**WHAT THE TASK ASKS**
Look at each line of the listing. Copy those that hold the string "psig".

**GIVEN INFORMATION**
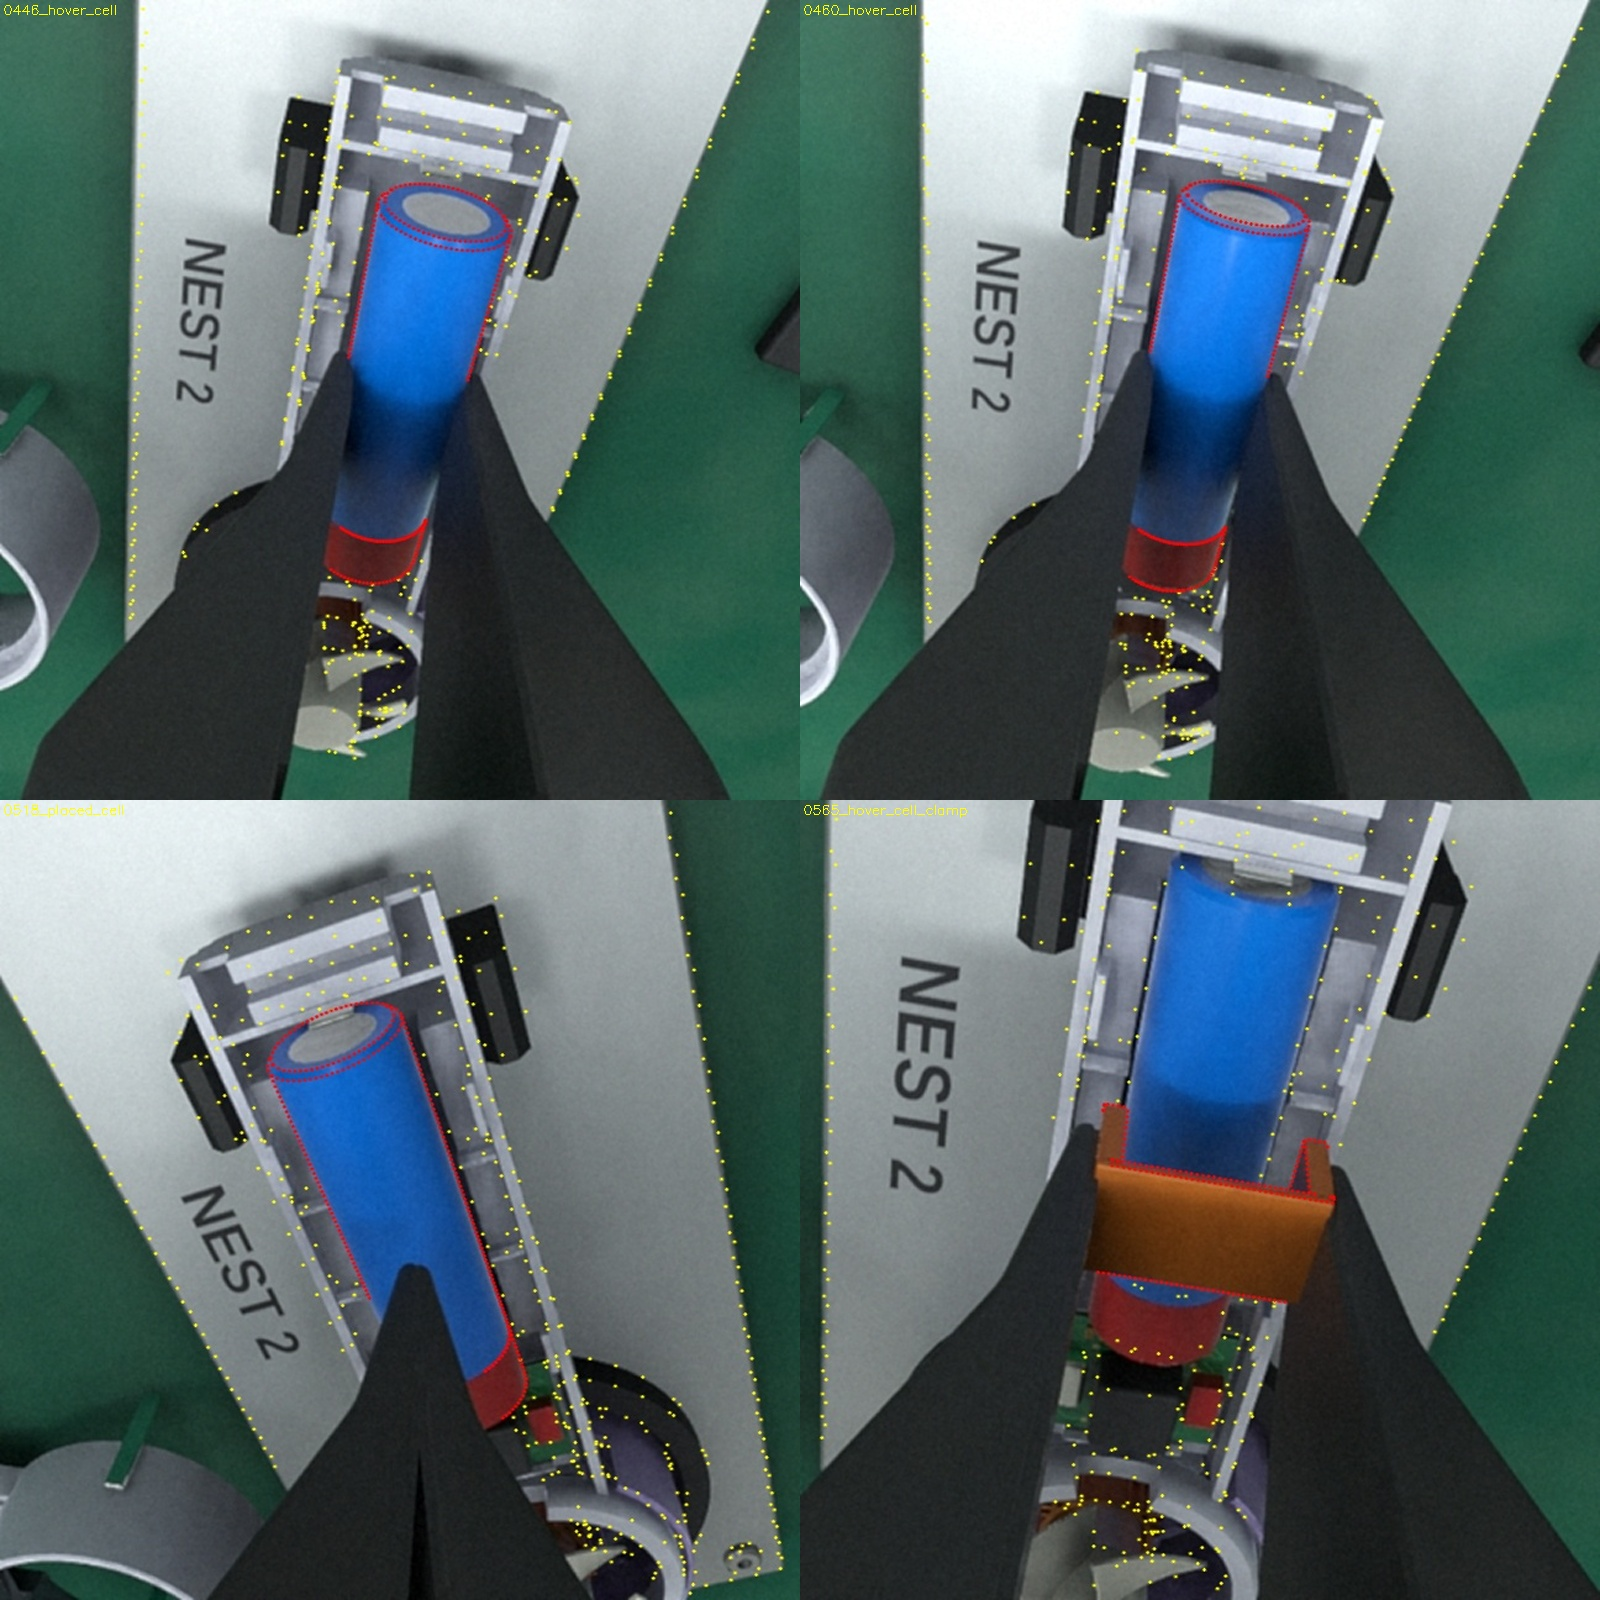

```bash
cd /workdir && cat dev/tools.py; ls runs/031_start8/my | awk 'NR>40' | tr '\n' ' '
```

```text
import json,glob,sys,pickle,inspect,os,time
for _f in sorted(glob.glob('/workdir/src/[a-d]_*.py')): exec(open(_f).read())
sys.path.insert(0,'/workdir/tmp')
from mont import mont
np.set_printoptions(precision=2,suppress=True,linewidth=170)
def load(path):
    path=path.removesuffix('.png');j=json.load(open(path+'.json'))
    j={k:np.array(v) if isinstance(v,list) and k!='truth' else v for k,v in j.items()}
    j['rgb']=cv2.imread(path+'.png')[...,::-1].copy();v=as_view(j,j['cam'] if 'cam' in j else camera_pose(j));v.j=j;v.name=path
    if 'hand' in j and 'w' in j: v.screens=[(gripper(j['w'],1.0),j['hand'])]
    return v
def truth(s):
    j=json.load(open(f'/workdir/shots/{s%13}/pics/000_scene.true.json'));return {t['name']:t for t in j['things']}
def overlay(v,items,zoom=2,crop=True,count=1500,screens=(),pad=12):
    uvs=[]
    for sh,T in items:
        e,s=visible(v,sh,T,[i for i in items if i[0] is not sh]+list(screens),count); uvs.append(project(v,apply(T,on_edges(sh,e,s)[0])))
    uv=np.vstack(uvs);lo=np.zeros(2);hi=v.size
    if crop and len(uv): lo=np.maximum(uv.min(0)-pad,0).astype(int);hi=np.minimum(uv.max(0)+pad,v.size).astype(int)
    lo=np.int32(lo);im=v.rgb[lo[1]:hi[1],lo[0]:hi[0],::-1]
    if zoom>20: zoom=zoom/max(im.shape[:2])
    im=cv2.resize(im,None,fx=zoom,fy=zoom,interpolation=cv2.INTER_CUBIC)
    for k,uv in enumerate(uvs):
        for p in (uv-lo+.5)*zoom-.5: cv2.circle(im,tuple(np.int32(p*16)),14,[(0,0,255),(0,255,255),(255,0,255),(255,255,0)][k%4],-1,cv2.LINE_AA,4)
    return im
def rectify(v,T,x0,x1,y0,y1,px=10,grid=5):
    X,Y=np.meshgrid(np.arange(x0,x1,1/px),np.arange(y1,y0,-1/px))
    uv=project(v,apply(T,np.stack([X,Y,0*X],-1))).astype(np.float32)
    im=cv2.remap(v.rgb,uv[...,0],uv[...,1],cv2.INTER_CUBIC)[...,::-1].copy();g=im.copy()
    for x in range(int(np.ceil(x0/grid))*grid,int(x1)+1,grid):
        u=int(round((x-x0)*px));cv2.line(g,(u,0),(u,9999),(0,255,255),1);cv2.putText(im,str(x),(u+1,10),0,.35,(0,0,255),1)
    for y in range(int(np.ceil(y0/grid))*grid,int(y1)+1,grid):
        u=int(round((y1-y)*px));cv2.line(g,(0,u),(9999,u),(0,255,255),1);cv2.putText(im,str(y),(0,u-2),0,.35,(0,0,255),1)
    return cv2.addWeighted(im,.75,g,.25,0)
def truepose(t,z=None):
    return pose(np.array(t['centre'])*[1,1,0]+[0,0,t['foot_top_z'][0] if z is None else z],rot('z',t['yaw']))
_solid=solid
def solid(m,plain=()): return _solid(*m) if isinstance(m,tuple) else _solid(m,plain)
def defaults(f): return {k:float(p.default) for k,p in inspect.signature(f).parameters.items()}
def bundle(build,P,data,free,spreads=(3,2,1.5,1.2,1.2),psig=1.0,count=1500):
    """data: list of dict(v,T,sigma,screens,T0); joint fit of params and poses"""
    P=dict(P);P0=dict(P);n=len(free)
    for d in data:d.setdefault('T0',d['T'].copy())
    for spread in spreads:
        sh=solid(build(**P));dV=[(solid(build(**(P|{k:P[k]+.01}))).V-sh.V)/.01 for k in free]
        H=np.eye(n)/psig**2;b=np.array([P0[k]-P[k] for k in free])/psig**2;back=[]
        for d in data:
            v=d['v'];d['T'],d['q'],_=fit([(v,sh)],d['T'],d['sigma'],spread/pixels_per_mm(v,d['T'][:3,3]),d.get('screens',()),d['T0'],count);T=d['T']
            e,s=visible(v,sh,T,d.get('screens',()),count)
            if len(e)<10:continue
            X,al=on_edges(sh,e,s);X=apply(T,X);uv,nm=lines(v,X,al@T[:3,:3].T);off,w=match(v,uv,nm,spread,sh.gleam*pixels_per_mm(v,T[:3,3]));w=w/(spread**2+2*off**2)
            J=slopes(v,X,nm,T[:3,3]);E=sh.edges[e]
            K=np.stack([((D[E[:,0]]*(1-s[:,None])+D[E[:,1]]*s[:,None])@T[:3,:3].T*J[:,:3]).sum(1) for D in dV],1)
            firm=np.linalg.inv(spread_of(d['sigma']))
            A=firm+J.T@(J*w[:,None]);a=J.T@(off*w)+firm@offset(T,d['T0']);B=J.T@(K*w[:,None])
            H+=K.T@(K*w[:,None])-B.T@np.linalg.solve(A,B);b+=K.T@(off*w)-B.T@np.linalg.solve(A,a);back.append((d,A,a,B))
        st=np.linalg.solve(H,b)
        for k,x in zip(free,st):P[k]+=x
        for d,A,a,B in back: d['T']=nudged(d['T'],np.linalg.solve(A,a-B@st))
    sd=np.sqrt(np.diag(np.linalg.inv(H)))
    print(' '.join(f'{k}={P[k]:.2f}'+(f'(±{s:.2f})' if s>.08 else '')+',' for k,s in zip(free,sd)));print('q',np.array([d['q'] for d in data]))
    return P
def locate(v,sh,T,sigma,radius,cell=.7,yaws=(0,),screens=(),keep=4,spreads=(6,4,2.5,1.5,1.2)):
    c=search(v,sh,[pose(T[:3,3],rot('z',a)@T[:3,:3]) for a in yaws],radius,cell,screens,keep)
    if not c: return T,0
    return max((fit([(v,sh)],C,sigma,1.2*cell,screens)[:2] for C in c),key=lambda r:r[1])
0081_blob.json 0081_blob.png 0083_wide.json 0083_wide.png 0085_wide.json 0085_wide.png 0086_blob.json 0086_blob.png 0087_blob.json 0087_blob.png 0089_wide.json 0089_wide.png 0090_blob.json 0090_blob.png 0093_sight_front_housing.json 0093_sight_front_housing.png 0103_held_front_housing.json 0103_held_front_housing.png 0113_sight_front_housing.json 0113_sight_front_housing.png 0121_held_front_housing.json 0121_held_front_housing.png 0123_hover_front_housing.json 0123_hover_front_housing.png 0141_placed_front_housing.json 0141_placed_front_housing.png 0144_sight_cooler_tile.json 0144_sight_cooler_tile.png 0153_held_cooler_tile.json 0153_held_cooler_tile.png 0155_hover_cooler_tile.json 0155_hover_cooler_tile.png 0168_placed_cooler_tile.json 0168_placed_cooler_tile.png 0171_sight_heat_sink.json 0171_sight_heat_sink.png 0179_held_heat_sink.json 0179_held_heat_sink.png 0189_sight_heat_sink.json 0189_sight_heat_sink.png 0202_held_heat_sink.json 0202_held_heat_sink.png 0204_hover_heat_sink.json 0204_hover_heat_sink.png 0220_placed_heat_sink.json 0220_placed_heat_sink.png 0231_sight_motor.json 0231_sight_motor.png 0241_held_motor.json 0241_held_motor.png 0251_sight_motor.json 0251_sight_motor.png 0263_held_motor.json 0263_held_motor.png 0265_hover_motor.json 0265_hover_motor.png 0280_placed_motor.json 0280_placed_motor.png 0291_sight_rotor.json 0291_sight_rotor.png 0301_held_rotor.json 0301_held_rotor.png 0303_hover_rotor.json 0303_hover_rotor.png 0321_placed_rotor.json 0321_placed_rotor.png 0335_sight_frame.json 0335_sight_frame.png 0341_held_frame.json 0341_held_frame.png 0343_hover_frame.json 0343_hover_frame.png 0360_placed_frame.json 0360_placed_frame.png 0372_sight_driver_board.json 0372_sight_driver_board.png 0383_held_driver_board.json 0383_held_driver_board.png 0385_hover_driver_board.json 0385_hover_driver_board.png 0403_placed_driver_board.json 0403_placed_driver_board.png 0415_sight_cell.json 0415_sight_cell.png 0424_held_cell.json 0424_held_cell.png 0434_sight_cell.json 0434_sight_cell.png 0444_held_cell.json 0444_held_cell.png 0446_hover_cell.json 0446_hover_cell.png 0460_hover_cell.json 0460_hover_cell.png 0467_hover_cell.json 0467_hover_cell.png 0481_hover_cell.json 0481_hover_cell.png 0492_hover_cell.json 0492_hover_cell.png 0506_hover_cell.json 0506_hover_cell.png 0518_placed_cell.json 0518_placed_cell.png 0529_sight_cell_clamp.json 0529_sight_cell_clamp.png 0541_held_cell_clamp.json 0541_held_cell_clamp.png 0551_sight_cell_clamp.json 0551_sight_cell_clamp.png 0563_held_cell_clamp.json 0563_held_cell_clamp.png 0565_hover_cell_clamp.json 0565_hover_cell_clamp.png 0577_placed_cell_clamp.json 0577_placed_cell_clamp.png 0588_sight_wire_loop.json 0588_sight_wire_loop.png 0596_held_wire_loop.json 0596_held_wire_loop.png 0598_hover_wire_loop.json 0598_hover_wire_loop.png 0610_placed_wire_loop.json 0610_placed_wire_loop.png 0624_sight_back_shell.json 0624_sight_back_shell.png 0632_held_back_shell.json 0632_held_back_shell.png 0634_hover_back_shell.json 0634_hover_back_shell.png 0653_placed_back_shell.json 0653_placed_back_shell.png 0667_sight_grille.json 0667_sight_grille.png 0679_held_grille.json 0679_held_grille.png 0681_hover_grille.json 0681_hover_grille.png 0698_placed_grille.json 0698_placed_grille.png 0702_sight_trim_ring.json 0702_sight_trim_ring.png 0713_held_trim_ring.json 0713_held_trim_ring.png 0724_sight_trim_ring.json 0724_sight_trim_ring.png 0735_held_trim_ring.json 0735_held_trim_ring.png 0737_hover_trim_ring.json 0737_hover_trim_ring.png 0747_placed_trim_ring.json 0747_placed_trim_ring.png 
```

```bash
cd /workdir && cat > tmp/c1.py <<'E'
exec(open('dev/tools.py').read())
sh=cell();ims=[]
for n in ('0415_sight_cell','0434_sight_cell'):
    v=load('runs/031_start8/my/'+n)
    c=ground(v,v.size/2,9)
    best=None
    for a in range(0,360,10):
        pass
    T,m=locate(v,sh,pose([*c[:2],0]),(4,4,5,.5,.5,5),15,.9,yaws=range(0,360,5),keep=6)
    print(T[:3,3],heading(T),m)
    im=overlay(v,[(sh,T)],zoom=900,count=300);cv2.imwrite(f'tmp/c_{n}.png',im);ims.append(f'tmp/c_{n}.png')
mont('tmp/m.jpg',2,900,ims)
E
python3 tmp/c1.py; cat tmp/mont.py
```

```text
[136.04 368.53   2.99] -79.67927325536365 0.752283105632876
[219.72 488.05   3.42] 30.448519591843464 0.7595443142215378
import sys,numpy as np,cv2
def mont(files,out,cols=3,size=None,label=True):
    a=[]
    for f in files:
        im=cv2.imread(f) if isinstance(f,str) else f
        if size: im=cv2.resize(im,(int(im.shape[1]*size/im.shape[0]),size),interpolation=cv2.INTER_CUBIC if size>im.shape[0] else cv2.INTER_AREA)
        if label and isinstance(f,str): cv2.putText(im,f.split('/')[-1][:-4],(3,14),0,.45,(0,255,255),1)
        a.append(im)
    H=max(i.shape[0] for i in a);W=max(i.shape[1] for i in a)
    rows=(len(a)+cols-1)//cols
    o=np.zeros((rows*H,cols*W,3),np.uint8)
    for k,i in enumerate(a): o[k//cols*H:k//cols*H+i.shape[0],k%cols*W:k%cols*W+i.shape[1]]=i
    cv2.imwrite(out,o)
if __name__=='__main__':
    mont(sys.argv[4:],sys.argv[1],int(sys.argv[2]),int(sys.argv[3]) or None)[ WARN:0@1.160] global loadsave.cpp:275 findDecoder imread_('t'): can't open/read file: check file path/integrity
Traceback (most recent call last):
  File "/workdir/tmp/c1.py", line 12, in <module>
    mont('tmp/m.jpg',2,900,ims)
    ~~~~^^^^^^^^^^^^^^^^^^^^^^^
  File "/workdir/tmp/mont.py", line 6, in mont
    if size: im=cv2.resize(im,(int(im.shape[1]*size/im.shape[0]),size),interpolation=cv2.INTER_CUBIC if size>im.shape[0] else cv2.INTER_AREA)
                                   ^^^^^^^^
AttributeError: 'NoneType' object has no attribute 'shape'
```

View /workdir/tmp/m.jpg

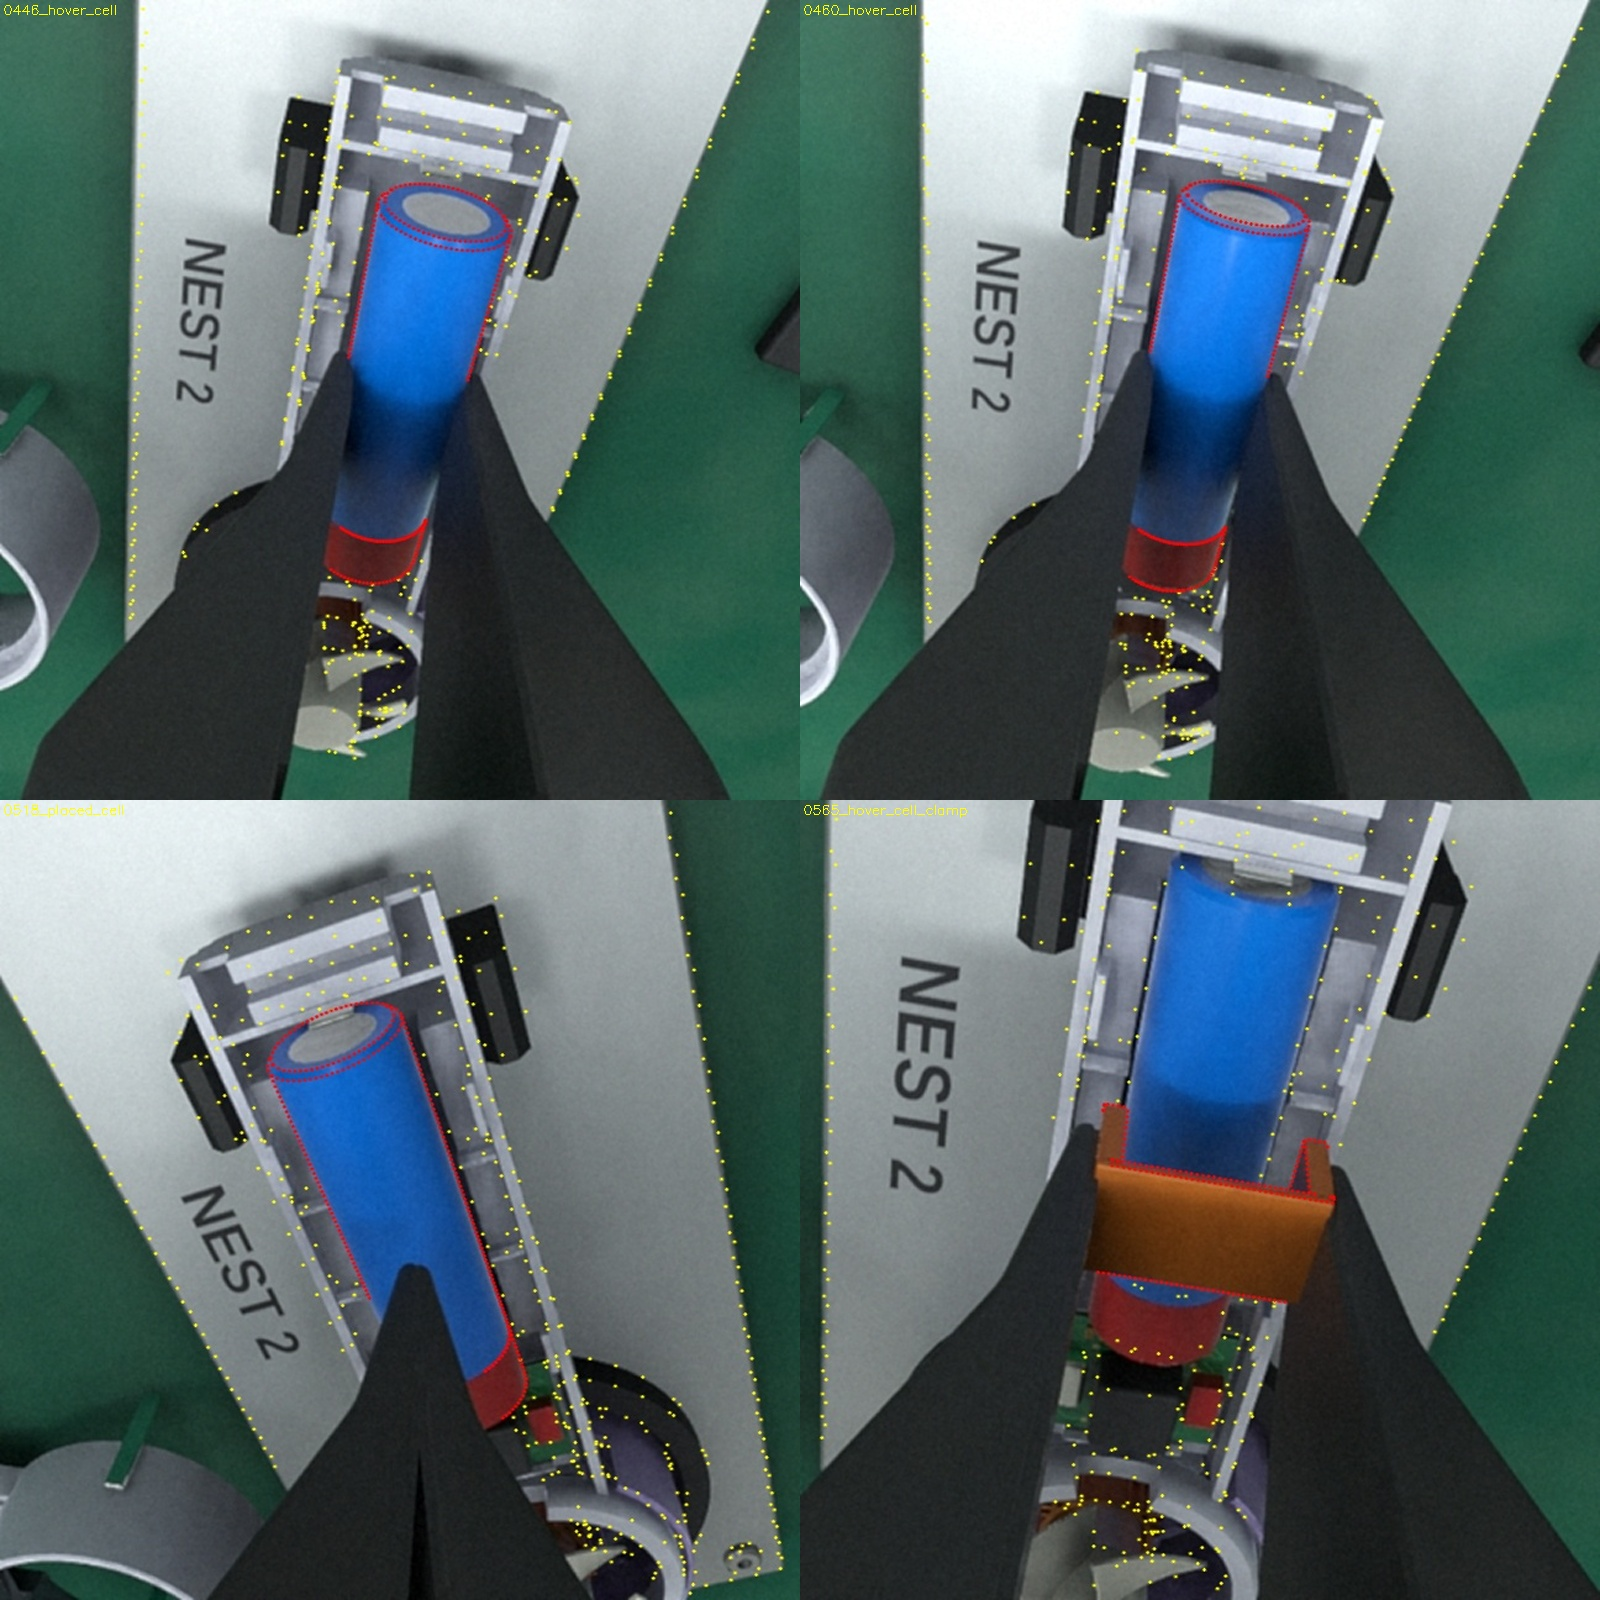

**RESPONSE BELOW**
def bundle(build,P,data,free,spreads=(3,2,1.5,1.2,1.2),psig=1.0,count=1500):
        H=np.eye(n)/psig**2;b=np.array([P0[k]-P[k] for k in free])/psig**2;back=[]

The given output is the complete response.